This is somewhat semantic, but so be it. I disagree with the idea that a performance elevates itself to artistry just because a spectators reaction is to believe for however long that magic is real.
I may be misreading the first post in this thread, the essance of which I agree with, and if I am I'm sure there'll be a queue of angry people to correct me, but isn't the entire premis of this thread based on reaction?
Sure, for me, I'm a simple person. I like to do magic, have fun doing it and make other people have fun. It may not be lofty, and it may not be satisfactory for everyone, but its enough for me. My problem with this thread's premis is:
How can you make an objective distrinction between a screaming reaction and a silent...."omg....magic is real" reaction and use that as the basis to seperate a mere trick from artistry? Or moreover, an audience saying, "Do another trick?" Not to get a bit linguistic here, but most people associate magic with a trick.
If the point is that a good performer will more readily suspend the disbelief of an audience and have them more suseptable to believe they have literally witnessed the impossible, then I agree completely. My problem is using the audience reaction as a way of making that judgement in any kind of an objective way. I've had reactions well beyond, "that's a trick", and I am no artist, nor does generating that kind of a reaction make me artistic in any way. I may have just performed a trick well.
In my opinion an artist should speak through their work, and make a point that transends the act of a card trick. That I agree with, but don't aspire to, because that defeats the purpose of the magic I like to do, as a hobbiest. To infer that the purpose of good magic is to prove that magic exists, or make people suspend their disbelief is like saying that a painting as an art form exists merely to show colors on a canvas. If people think they've seen a cheap trick, then you haven't failed as an artist, you've done worse and failed as a magician by any definition. In my opinion, however skeptical it may be, I believe that a good magician asks fundamental questions about people's rights to assume knowledge of the world around them. That's when a magician has done his or her job at all. With that as my definintion I don't think that magic is capable of being an art form in the truest sense of the word. It can't transend what it is into the abstract without losing itself completely.

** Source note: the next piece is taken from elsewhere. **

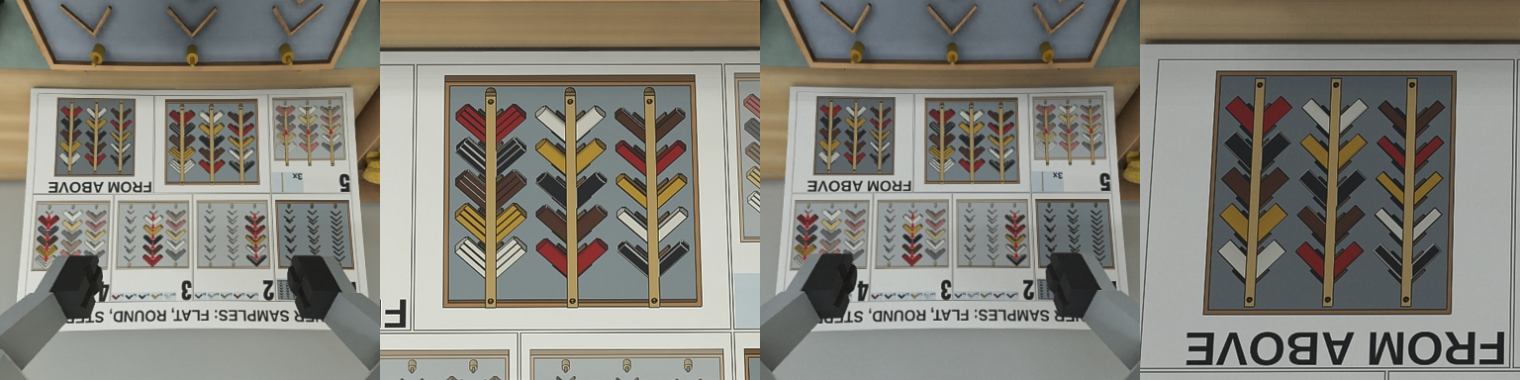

I digress. Basically, I don't like the idea that an audience reaction can elevate a performance to art. Art at its uppermost extreme is completely and utterly unappreciable by the uninitiated. (Walk round any modern art exhibition with no formal artistic training and see what I mean.) That would totally defeat the purpose of magic at all, whether its called a trick or a life changing experience. Magic is a form of entertainment, no more, no less.